The code for the client can be viewed Here and the server Here


How it turned out

With the new structure completely implemented I changed much of how the client looks. The client no longer required the user to press remove for the hosts modification instead now the hosts modification only ever needs to be set to 127.0.0.1 which means it’s now possible for it to be automatically added and removed for the user. Below is the new design:

New Client

Now that the new client is running the servers along with the proxy for the main server its require that this stays running.

With all these improvements the server now only needs to expose 1 port that being the HTTP port.
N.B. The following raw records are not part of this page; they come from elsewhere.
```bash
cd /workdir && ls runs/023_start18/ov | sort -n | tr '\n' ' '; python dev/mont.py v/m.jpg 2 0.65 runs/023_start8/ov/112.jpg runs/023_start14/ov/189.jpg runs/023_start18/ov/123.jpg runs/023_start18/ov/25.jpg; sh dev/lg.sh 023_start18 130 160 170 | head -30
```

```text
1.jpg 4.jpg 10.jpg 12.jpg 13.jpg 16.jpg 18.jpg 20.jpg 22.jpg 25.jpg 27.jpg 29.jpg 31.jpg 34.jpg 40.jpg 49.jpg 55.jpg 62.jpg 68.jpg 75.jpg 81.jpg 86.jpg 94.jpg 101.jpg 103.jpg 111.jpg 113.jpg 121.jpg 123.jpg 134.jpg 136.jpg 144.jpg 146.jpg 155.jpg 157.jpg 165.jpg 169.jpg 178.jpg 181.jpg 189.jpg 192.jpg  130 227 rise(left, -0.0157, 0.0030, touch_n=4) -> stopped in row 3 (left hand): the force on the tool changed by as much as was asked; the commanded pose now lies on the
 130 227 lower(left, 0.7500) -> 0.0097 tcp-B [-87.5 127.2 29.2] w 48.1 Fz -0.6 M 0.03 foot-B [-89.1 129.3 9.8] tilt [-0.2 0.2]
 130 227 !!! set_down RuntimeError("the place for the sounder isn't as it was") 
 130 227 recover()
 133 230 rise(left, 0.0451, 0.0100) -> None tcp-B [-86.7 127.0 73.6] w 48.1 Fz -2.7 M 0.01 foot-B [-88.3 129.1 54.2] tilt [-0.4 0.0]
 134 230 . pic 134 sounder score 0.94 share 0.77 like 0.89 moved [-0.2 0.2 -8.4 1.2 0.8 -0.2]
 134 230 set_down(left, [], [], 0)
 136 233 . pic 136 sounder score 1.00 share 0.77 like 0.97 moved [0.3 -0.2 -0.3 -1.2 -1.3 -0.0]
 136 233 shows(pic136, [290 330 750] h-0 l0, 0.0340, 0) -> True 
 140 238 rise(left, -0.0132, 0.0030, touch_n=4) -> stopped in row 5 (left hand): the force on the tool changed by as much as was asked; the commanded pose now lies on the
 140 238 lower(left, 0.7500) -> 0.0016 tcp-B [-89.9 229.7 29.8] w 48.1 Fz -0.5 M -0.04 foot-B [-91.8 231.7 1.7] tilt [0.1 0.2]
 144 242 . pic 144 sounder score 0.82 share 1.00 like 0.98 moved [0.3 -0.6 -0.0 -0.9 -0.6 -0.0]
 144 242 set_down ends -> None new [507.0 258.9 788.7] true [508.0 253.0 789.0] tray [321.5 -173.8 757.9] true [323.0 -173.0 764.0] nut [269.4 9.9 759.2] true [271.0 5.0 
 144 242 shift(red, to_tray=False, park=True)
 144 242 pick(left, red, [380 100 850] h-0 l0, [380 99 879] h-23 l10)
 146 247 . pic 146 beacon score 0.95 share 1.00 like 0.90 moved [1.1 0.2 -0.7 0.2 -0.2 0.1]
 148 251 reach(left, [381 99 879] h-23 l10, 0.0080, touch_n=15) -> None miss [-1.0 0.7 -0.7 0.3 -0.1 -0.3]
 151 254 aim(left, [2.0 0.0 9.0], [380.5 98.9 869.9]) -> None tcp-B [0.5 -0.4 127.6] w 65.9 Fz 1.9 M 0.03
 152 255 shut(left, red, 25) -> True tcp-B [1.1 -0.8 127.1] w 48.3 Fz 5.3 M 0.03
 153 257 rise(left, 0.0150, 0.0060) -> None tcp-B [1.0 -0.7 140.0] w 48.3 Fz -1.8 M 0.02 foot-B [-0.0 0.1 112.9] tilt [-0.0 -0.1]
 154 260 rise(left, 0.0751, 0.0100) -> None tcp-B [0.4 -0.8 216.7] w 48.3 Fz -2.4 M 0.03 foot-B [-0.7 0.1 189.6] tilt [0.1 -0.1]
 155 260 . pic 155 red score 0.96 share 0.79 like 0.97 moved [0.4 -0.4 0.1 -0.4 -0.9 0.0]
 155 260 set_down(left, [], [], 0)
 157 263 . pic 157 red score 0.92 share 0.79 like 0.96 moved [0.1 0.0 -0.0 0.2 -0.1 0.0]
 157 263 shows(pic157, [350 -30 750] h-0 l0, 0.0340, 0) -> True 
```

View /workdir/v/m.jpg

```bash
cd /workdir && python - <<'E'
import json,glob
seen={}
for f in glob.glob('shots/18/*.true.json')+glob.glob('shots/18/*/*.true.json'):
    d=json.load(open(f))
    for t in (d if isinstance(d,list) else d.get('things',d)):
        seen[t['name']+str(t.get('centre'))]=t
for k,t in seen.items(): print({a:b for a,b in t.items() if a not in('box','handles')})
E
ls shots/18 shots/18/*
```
This is amazing seeing that the server previously had to expose 5 different ports.


The benefits of this

This new structure came with many benefits, below are some of the most notable

Only 1 port

The server now only has to expose 1 port which makes the life of the server maintainers much easier and also prevents the security hole of having so many extra ports left open


HTTPs Support

Previously the Main server was not able to be easily secured as it would require lots of extra code to implement TLS for the server and would also require the users to manually specify certificate and private key files.

This all changes now that the entire server runs over HTTP. Due to the server using HTTP upgrades the server can now completely communicate through the HTTP protocol which means the server can be placed behind an NGINX proxy that provides TLS. This effectively gives the server FREE extra security.


Better hosting support

Previously if you wanted to host a Pocket Relay server you would have to get Dedicated, VPS hosting, or something similar in order to be able to expose all the required ports. This all changes with the new server as it only requires an HTTP port. This opens the server up to many hosting options including Google Cloud free container hosting.


Server knowledge

Because of how HTTP upgrades work if the server needs extra information about the client environment it possible to transmit that information through the initial request before the session is created. Previously such things wouldn’t be possible or at least wouldn’t be reliable. This extra knowledge was made use of in order to provide the correct HTTP server details to the client. This was achieved by having the client provide headers containing the server details.